FDC’s real estate business composed of listed subsidiary, Filinvest Land Inc. (PSE: FLI), and Filinvest Alabang Inc. (FAI) contributed P4.6 billion in net income to the group, rising by 8% from the first half of 2019. The improvement was boosted by the income recognition amounting to P2.9 billion of the transaction between FAI and Mitsubishi Corporation in October last year for the joint development of 17,000 square meters of prime land across Festival Mall in Filinvest City, Alabang. Meanwhile, sales revenues of lots, condominium and residential units slowed down expectedly during the first half of 2020 due to the pandemic, declining by 55% to P4.9 billion. This can be attributed to the lower sales take-up, delayed revenue recognition due to completion delays resulting from the construction halt in mid-March, and the grace period granted to the homebuyers during the ECQ period for the payment of their purchases which also affected real estate sales recognition. Rental revenues slightly declined by 3% to P3.5 billion in the first half of 2020 as the growth in office leasing was tipped by the decline in retail mall revenues. The group’s office buildings remained operational during the ECQ period while most parts of the malls were closed for the duration of the ECQ with a few exceptions. Filinvest waived rental payments for establishments that were not operational during the ECQ period.
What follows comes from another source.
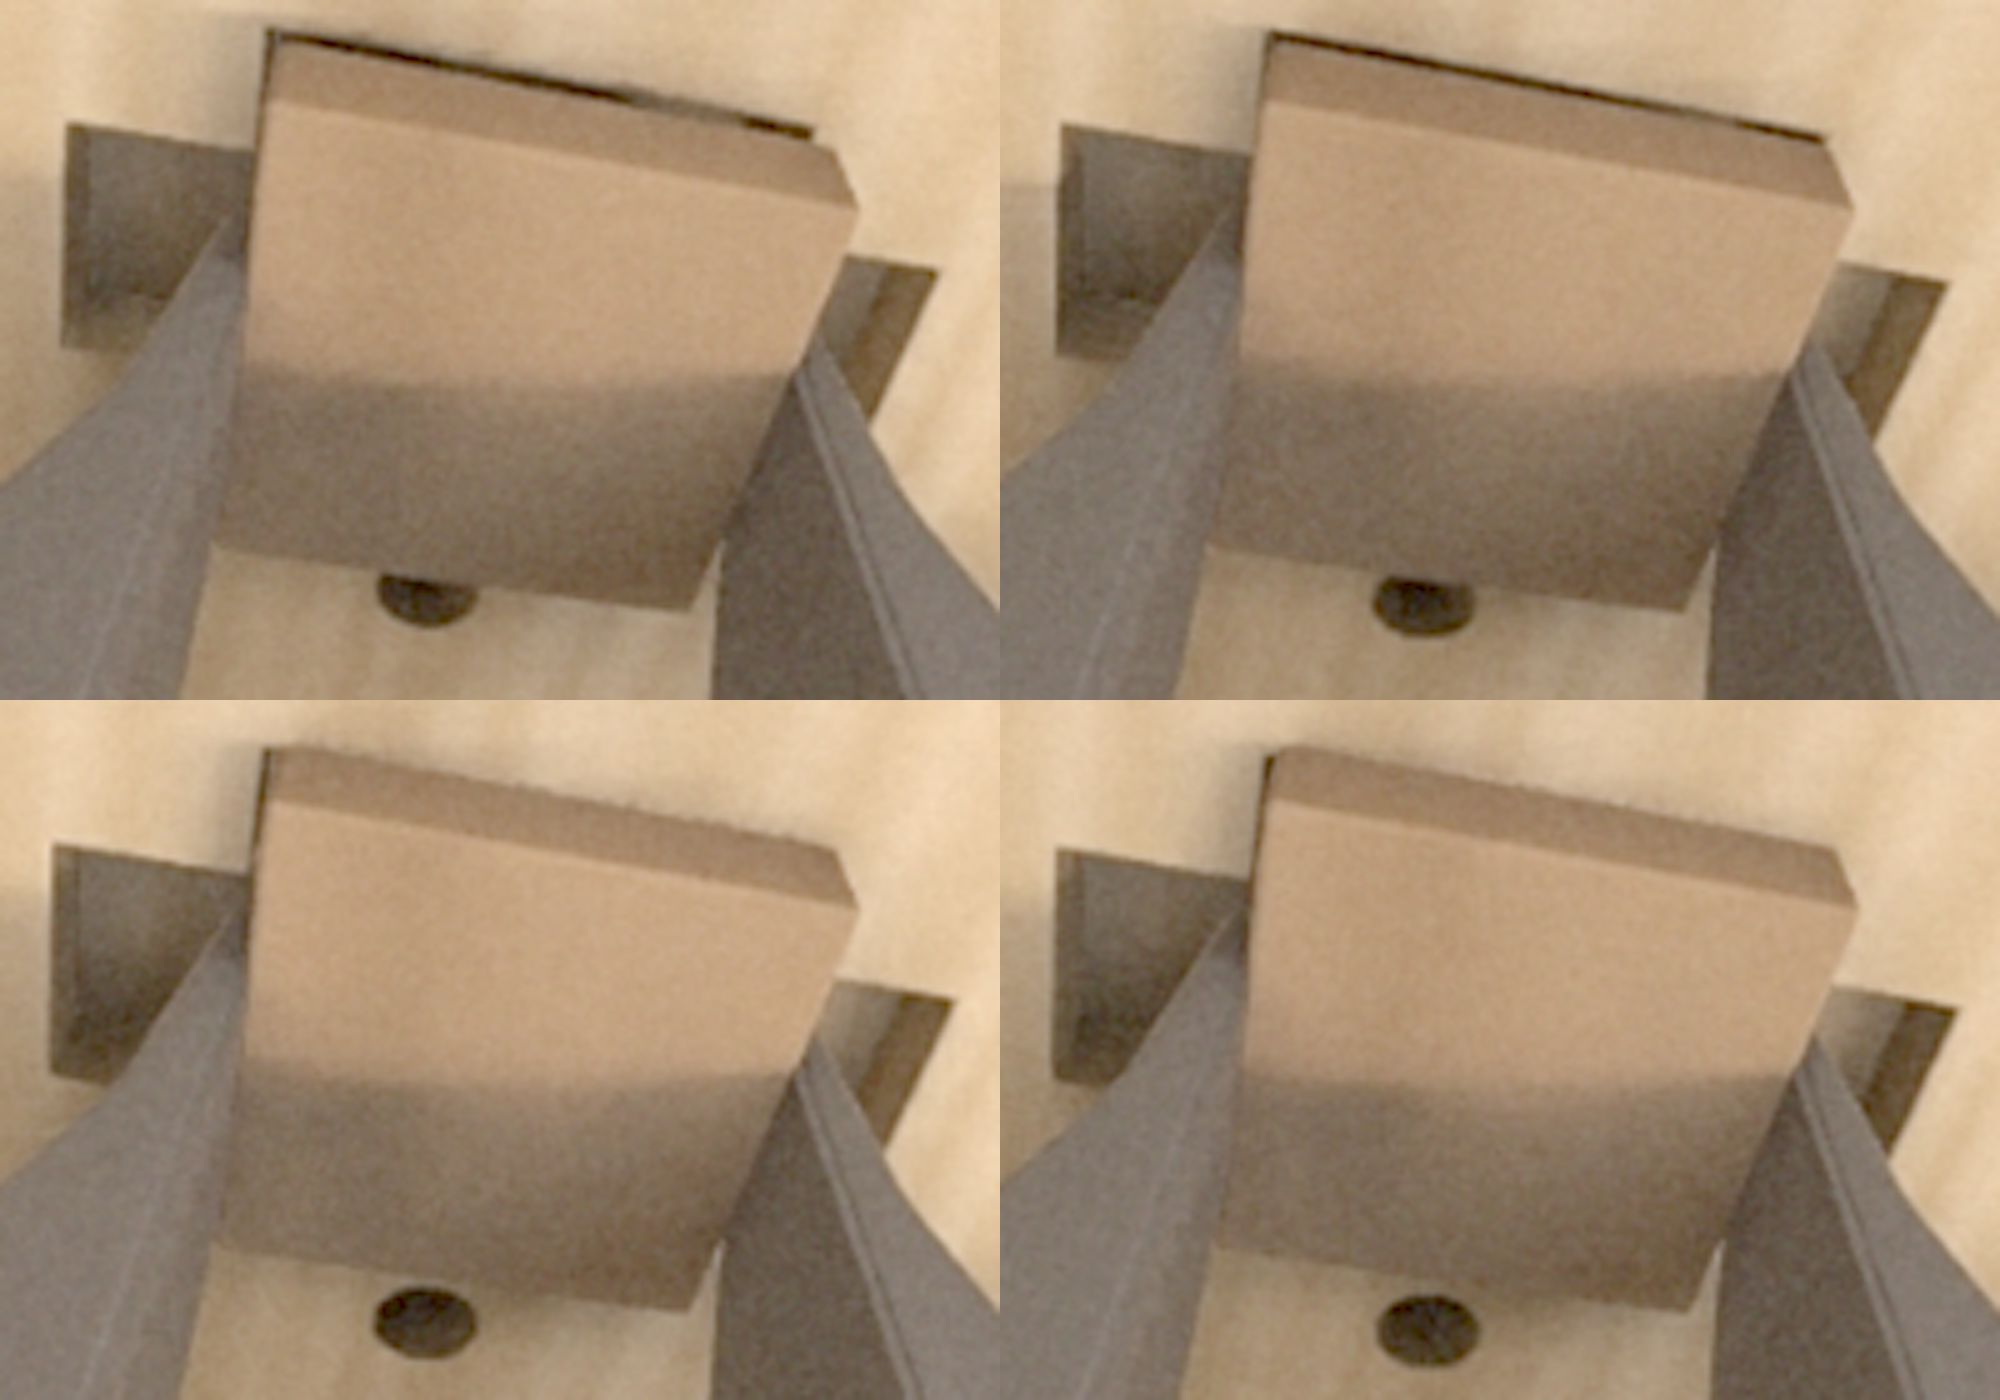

Power subsidiary, FDC Utilities Inc. (FDCUI), registered a net income of P996 million, 10% lower than the same period last year. Revenues declined by 21% to P4.2 billion as volume dropped by 25% following the contraction in the demand from its customers beginning the latter part of March with the imposition of the ECQ. The lower volume was partially offset by the reduction in operating expenses by 57% to P367 million and the 6% increase in average price. FDCUI operates an aggregate 405-megawatt clean coal plant located in Misamis Oriental which is the largest operating baseload power plant in Mindanao.

Sugar operations, through Pacific Sugar Holdings Corporation (PSHC) which is the holding company of the group’s sugar subsidiaries, contributed P310 million to FDC’s net income in the first half of 2020, growing by 19% year-on-year. PSHC owns a vertically integrated sugar business, which includes sugar mills and refineries, and in-house corporate sugarcane farming operations in Mindanao.

Hotel operations under Filinvest Hospitality Corp. (FHC) was the most affected in the group following the foreign travel restrictions and quarantine measures as early as January. FHC posted a revenue decline of 48% to P837 million in the first half of 2020 as occupancy rates dropped across the properties, leading to a net loss of P298 million from a net income of P223 million in the same period last year. Five out of the six hotels and resorts under the Filinvest group’s portfolio remained in operation during the ECQ but on very limited basis while Crimson Boracay temporarily ceased operations while the entire island of Boracay was on lockdown from March 23. Quest Tagaytay was used as a quarantine facility for OFWs and other returning overseas Filipinos while Crimson Alabang and Quest Clark were used by BPO employees. FHC’s portfolio of six managed properties has approximately 1,800 rooms under the Crimson and Quest brands.